Having once written something down it is always available for an act of bricollage. It is then real. It has a life. It becomes a thing. It can be grasped. It can be exploited (you are its owner). It can be messaged and reworked. It can be transformed into a new context. It is a building block that once the old building has been torn down can be reused; it’s a brick from a burned out building that can be salvaged and made to function again. Or maybe not.

Linda says that the red headed lady pounding the table was praying.
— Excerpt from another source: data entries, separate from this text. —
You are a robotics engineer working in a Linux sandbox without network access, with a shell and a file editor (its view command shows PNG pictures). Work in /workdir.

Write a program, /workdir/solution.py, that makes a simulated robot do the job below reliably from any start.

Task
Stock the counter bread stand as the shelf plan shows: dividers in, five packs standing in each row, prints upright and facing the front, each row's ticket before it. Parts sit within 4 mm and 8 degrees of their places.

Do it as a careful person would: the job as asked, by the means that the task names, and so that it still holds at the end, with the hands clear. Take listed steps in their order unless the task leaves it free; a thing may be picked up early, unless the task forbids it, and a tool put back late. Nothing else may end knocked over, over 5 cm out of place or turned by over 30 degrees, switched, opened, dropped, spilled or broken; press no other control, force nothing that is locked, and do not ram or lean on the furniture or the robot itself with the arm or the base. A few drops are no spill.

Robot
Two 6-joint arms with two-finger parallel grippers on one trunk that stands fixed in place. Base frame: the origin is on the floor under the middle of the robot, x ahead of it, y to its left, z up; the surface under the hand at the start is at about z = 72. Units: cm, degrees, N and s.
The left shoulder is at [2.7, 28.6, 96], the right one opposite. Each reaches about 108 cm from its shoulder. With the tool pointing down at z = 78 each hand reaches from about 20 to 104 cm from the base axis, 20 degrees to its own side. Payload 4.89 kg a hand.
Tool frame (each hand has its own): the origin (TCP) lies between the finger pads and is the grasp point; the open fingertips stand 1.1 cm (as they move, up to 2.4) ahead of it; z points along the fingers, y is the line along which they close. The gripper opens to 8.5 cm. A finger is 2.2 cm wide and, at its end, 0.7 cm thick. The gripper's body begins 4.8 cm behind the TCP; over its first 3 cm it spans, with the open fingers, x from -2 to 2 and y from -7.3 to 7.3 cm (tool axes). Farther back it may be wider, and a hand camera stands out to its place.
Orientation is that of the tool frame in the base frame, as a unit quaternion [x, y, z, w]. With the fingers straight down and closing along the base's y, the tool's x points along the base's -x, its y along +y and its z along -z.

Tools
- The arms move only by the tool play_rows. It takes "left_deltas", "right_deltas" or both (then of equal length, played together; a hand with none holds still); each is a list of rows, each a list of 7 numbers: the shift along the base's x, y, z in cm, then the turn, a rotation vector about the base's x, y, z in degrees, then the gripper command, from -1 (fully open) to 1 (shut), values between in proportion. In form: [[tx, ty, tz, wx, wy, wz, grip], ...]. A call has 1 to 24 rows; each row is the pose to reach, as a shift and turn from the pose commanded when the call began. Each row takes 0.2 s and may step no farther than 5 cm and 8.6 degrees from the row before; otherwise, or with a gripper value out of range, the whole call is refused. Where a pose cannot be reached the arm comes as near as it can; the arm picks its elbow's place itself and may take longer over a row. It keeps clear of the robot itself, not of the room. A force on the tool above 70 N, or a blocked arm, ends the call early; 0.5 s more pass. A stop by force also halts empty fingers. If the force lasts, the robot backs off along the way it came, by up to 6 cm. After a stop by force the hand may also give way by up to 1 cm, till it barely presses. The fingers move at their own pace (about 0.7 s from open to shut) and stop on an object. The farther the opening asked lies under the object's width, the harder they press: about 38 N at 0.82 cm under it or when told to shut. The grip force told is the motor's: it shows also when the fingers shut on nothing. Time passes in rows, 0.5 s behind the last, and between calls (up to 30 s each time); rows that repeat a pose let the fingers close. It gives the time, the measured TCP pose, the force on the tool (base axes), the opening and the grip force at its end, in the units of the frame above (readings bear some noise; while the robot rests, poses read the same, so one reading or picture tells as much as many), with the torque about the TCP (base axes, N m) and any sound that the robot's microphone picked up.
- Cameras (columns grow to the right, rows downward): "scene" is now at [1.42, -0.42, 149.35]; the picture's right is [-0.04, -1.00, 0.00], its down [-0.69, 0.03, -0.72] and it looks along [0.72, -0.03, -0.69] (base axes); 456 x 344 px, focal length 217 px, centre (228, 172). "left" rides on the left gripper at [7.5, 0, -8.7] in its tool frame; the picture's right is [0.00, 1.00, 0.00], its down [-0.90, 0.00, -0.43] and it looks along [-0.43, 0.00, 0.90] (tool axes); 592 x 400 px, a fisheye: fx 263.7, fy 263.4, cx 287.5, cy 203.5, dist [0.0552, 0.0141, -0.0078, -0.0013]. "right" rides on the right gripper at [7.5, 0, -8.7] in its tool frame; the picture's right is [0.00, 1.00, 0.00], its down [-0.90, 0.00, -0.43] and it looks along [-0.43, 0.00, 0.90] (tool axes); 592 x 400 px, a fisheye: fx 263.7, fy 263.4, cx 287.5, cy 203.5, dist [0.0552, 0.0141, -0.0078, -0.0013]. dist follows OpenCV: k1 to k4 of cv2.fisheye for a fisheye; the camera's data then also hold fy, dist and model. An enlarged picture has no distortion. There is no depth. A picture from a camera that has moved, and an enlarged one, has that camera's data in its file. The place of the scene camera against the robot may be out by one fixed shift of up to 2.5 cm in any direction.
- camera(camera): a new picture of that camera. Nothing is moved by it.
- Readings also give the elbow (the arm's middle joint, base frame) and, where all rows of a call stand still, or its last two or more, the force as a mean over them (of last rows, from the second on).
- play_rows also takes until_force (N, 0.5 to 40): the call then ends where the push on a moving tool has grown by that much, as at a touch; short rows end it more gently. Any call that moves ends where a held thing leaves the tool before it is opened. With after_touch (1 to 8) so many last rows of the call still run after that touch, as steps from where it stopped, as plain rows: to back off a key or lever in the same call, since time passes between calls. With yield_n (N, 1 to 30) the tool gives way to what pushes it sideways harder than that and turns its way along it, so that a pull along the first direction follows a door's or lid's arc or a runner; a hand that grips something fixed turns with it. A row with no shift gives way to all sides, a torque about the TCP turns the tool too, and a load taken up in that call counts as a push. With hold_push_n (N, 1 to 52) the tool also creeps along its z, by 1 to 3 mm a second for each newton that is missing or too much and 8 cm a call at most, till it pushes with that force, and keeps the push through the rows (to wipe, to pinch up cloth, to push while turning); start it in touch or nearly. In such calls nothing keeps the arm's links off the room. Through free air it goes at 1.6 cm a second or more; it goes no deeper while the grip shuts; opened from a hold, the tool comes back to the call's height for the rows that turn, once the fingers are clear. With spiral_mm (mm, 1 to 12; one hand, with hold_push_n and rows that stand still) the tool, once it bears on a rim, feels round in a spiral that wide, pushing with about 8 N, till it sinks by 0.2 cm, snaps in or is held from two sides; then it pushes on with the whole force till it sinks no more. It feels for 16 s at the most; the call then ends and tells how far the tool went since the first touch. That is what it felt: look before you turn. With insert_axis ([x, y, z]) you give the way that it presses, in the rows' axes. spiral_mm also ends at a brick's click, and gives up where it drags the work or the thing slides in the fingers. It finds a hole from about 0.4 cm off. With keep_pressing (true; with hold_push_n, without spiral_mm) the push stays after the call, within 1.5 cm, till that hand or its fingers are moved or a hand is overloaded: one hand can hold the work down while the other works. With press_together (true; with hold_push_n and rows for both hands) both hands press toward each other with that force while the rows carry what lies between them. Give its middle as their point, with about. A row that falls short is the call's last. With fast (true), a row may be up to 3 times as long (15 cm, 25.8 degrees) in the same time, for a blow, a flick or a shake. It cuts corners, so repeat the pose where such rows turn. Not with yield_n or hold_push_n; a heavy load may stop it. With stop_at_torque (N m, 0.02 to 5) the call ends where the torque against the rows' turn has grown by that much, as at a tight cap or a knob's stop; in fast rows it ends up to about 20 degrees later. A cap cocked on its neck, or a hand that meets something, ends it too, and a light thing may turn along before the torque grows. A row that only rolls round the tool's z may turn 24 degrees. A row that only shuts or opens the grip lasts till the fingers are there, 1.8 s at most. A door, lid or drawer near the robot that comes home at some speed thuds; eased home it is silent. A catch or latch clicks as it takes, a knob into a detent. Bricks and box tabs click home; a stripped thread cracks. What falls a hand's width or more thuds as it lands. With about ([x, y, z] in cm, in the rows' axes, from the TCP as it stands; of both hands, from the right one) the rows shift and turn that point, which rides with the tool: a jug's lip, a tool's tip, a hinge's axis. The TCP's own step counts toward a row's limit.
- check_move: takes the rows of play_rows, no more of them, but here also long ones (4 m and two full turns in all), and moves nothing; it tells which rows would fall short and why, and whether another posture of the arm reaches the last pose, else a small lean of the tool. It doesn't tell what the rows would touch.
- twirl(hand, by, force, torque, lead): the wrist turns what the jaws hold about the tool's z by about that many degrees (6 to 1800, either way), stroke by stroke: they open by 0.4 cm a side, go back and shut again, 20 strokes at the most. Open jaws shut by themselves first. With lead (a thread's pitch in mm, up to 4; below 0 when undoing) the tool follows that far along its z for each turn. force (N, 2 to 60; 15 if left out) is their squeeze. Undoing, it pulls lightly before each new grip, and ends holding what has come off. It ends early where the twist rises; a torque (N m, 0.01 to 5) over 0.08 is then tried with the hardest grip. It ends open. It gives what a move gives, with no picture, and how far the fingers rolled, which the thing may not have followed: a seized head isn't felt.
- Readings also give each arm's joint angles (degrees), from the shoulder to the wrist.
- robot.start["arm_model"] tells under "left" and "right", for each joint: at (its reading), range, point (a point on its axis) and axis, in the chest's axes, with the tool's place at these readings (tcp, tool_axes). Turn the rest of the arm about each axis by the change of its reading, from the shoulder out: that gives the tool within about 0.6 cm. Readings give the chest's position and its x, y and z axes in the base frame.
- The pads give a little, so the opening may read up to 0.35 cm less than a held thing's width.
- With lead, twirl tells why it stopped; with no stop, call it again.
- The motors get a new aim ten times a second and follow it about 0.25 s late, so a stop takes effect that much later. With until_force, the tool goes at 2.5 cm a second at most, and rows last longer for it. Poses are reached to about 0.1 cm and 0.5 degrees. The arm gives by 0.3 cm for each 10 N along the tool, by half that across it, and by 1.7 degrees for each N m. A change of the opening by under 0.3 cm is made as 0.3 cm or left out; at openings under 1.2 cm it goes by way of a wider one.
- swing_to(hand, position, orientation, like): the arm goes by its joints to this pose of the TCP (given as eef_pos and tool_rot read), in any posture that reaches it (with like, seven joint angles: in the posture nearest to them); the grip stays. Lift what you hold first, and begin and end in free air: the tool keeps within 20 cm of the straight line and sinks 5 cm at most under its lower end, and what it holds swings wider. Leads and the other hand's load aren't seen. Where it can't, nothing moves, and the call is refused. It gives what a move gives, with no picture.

She must have been a ‘Holly Roller’ , I replied




Café Fiore - Market St in the Castro – Having breakfast - Sitting in a sunny corner – lots of couples – all kinds – some singles like me – only one child - “Good morning - How are you? - Good - That’s what we like to hear - Larger than life, Charlie - Hello - How you doing - Good morning - Thank you - Good morning, How are you?” Later at the Library I advise a man, newly homeless, looking for Orwell’s Down and Out (which happens to be checked out) to try Road to Wiggen Pier instead - Its about poverty and the smell of the poor. Its similar to ‘Down and Out’” and he tells me his story.